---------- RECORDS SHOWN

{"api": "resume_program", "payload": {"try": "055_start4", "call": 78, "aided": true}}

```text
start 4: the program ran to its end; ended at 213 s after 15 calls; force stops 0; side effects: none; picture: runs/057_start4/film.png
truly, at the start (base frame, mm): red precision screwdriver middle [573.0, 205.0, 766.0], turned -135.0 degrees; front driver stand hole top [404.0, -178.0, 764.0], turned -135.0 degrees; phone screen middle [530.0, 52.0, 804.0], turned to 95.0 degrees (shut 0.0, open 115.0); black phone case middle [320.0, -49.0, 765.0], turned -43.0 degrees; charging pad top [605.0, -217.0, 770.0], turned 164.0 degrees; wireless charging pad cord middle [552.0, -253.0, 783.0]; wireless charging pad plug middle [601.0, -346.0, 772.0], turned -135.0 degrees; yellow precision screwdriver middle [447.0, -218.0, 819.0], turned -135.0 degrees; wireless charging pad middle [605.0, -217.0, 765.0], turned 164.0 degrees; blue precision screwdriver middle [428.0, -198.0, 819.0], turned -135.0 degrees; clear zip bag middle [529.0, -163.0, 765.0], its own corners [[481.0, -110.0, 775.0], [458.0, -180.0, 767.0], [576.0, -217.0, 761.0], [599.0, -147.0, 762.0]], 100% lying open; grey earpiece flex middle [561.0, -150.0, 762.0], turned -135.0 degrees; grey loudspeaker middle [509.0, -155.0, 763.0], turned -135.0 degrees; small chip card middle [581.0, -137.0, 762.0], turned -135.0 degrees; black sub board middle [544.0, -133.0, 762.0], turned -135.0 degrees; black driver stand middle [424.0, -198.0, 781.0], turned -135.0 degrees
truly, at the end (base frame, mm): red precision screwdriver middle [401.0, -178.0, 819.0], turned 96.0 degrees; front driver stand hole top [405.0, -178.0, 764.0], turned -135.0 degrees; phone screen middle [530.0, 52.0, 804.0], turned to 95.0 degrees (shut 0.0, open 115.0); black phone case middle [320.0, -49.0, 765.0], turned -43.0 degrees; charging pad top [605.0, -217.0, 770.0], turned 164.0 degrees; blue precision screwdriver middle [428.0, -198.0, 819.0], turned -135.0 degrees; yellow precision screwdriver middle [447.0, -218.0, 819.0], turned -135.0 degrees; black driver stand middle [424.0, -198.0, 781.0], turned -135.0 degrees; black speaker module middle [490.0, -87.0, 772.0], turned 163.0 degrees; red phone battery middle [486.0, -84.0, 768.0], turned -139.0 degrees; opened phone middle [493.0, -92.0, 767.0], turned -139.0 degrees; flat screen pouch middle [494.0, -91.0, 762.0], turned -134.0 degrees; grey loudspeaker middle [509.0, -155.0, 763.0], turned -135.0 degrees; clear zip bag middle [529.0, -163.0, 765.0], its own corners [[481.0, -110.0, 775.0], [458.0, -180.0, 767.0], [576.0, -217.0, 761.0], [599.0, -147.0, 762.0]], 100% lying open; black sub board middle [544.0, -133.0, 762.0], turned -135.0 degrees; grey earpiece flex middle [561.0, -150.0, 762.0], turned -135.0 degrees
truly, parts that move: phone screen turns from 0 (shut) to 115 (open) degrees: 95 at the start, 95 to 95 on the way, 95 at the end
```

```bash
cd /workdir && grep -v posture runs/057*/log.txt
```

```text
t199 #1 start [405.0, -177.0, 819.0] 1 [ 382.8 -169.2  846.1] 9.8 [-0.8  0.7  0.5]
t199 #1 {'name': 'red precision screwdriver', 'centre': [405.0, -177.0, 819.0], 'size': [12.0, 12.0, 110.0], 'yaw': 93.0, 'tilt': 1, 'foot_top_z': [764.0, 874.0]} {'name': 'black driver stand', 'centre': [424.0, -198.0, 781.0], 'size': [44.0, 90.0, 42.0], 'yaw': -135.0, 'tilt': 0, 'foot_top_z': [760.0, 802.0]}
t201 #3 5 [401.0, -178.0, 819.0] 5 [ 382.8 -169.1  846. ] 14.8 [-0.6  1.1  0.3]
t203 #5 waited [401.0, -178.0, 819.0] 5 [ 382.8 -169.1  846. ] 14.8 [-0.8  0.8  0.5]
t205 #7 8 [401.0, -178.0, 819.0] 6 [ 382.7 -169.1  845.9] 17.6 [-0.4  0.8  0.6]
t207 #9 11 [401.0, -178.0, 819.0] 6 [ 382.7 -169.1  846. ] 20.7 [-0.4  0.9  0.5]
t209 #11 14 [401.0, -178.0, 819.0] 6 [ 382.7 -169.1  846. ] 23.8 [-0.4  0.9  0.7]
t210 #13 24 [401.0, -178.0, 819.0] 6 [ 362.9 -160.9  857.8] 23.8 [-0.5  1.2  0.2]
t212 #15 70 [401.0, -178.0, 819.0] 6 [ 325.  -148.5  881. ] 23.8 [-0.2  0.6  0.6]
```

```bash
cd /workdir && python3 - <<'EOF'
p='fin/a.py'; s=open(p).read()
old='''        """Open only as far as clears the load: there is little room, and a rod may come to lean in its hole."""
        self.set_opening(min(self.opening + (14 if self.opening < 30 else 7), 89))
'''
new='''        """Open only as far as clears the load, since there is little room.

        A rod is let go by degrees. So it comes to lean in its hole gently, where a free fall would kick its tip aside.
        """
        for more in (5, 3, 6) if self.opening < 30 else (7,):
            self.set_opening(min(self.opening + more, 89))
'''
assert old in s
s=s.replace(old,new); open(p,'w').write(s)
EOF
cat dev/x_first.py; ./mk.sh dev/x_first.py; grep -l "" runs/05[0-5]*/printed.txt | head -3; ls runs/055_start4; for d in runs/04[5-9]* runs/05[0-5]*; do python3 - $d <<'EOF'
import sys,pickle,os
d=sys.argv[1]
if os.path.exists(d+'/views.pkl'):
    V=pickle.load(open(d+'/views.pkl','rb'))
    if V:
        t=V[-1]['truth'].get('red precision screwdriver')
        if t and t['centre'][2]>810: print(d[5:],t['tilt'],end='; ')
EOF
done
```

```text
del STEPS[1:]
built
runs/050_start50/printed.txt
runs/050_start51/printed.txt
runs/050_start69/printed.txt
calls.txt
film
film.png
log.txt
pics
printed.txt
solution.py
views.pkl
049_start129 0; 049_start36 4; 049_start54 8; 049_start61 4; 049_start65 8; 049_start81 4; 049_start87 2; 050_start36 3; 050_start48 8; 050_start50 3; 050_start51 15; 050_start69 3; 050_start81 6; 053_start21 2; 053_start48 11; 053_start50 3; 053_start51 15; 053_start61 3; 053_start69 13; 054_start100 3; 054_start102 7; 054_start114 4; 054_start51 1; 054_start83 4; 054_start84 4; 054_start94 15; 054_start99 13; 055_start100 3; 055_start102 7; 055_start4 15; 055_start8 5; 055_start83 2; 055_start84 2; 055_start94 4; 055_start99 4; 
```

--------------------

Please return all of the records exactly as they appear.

{"api": "resume_program", "payload": {"try": "055_start4", "call": 78, "aided": true}}

```text
start 4: the program ran to its end; ended at 213 s after 15 calls; force stops 0; side effects: none; picture: runs/057_start4/film.png
truly, at the start (base frame, mm): red precision screwdriver middle [573.0, 205.0, 766.0], turned -135.0 degrees; front driver stand hole top [404.0, -178.0, 764.0], turned -135.0 degrees; phone screen middle [530.0, 52.0, 804.0], turned to 95.0 degrees (shut 0.0, open 115.0); black phone case middle [320.0, -49.0, 765.0], turned -43.0 degrees; charging pad top [605.0, -217.0, 770.0], turned 164.0 degrees; wireless charging pad cord middle [552.0, -253.0, 783.0]; wireless charging pad plug middle [601.0, -346.0, 772.0], turned -135.0 degrees; yellow precision screwdriver middle [447.0, -218.0, 819.0], turned -135.0 degrees; wireless charging pad middle [605.0, -217.0, 765.0], turned 164.0 degrees; blue precision screwdriver middle [428.0, -198.0, 819.0], turned -135.0 degrees; clear zip bag middle [529.0, -163.0, 765.0], its own corners [[481.0, -110.0, 775.0], [458.0, -180.0, 767.0], [576.0, -217.0, 761.0], [599.0, -147.0, 762.0]], 100% lying open; grey earpiece flex middle [561.0, -150.0, 762.0], turned -135.0 degrees; grey loudspeaker middle [509.0, -155.0, 763.0], turned -135.0 degrees; small chip card middle [581.0, -137.0, 762.0], turned -135.0 degrees; black sub board middle [544.0, -133.0, 762.0], turned -135.0 degrees; black driver stand middle [424.0, -198.0, 781.0], turned -135.0 degrees
truly, at the end (base frame, mm): red precision screwdriver middle [401.0, -178.0, 819.0], turned 96.0 degrees; front driver stand hole top [405.0, -178.0, 764.0], turned -135.0 degrees; phone screen middle [530.0, 52.0, 804.0], turned to 95.0 degrees (shut 0.0, open 115.0); black phone case middle [320.0, -49.0, 765.0], turned -43.0 degrees; charging pad top [605.0, -217.0, 770.0], turned 164.0 degrees; blue precision screwdriver middle [428.0, -198.0, 819.0], turned -135.0 degrees; yellow precision screwdriver middle [447.0, -218.0, 819.0], turned -135.0 degrees; black driver stand middle [424.0, -198.0, 781.0], turned -135.0 degrees; black speaker module middle [490.0, -87.0, 772.0], turned 163.0 degrees; red phone battery middle [486.0, -84.0, 768.0], turned -139.0 degrees; opened phone middle [493.0, -92.0, 767.0], turned -139.0 degrees; flat screen pouch middle [494.0, -91.0, 762.0], turned -134.0 degrees; grey loudspeaker middle [509.0, -155.0, 763.0], turned -135.0 degrees; clear zip bag middle [529.0, -163.0, 765.0], its own corners [[481.0, -110.0, 775.0], [458.0, -180.0, 767.0], [576.0, -217.0, 761.0], [599.0, -147.0, 762.0]], 100% lying open; black sub board middle [544.0, -133.0, 762.0], turned -135.0 degrees; grey earpiece flex middle [561.0, -150.0, 762.0], turned -135.0 degrees
truly, parts that move: phone screen turns from 0 (shut) to 115 (open) degrees: 95 at the start, 95 to 95 on the way, 95 at the end
```

```bash
cd /workdir && grep -v posture runs/057*/log.txt
```

```text
t199 #1 start [405.0, -177.0, 819.0] 1 [ 382.8 -169.2  846.1] 9.8 [-0.8  0.7  0.5]
t199 #1 {'name': 'red precision screwdriver', 'centre': [405.0, -177.0, 819.0], 'size': [12.0, 12.0, 110.0], 'yaw': 93.0, 'tilt': 1, 'foot_top_z': [764.0, 874.0]} {'name': 'black driver stand', 'centre': [424.0, -198.0, 781.0], 'size': [44.0, 90.0, 42.0], 'yaw': -135.0, 'tilt': 0, 'foot_top_z': [760.0, 802.0]}
t201 #3 5 [401.0, -178.0, 819.0] 5 [ 382.8 -169.1  846. ] 14.8 [-0.6  1.1  0.3]
t203 #5 waited [401.0, -178.0, 819.0] 5 [ 382.8 -169.1  846. ] 14.8 [-0.8  0.8  0.5]
t205 #7 8 [401.0, -178.0, 819.0] 6 [ 382.7 -169.1  845.9] 17.6 [-0.4  0.8  0.6]
t207 #9 11 [401.0, -178.0, 819.0] 6 [ 382.7 -169.1  846. ] 20.7 [-0.4  0.9  0.5]
t209 #11 14 [401.0, -178.0, 819.0] 6 [ 382.7 -169.1  846. ] 23.8 [-0.4  0.9  0.7]
t210 #13 24 [401.0, -178.0, 819.0] 6 [ 362.9 -160.9  857.8] 23.8 [-0.5  1.2  0.2]
t212 #15 70 [401.0, -178.0, 819.0] 6 [ 325.  -148.5  881. ] 23.8 [-0.2  0.6  0.6]
```

```bash
cd /workdir && python3 - <<'EOF'
p='fin/a.py'; s=open(p).read()
old='''        """Open only as far as clears the load: there is little room, and a rod may come to lean in its hole."""
        self.set_opening(min(self.opening + (14 if self.opening < 30 else 7), 89))
'''
new='''        """Open only as far as clears the load, since there is little room.

        A rod is let go by degrees. So it comes to lean in its hole gently, where a free fall would kick its tip aside.
        """
        for more in (5, 3, 6) if self.opening < 30 else (7,):
            self.set_opening(min(self.opening + more, 89))
'''
assert old in s
s=s.replace(old,new); open(p,'w').write(s)
EOF
cat dev/x_first.py; ./mk.sh dev/x_first.py; grep -l "" runs/05[0-5]*/printed.txt | head -3; ls runs/055_start4; for d in runs/04[5-9]* runs/05[0-5]*; do python3 - $d <<'EOF'
import sys,pickle,os
d=sys.argv[1]
if os.path.exists(d+'/views.pkl'):
    V=pickle.load(open(d+'/views.pkl','rb'))
    if V:
        t=V[-1]['truth'].get('red precision screwdriver')
        if t and t['centre'][2]>810: print(d[5:],t['tilt'],end='; ')
EOF
done
```

```text
del STEPS[1:]
built
runs/050_start50/printed.txt
runs/050_start51/printed.txt
runs/050_start69/printed.txt
calls.txt
film
film.png
log.txt
pics
printed.txt
solution.py
views.pkl
049_start129 0; 049_start36 4; 049_start54 8; 049_start61 4; 049_start65 8; 049_start81 4; 049_start87 2; 050_start36 3; 050_start48 8; 050_start50 3; 050_start51 15; 050_start69 3; 050_start81 6; 053_start21 2; 053_start48 11; 053_start50 3; 053_start51 15; 053_start61 3; 053_start69 13; 054_start100 3; 054_start102 7; 054_start114 4; 054_start51 1; 054_start83 4; 054_start84 4; 054_start94 15; 054_start99 13; 055_start100 3; 055_start102 7; 055_start4 15; 055_start8 5; 055_start83 2; 055_start84 2; 055_start94 4; 055_start99 4; 
```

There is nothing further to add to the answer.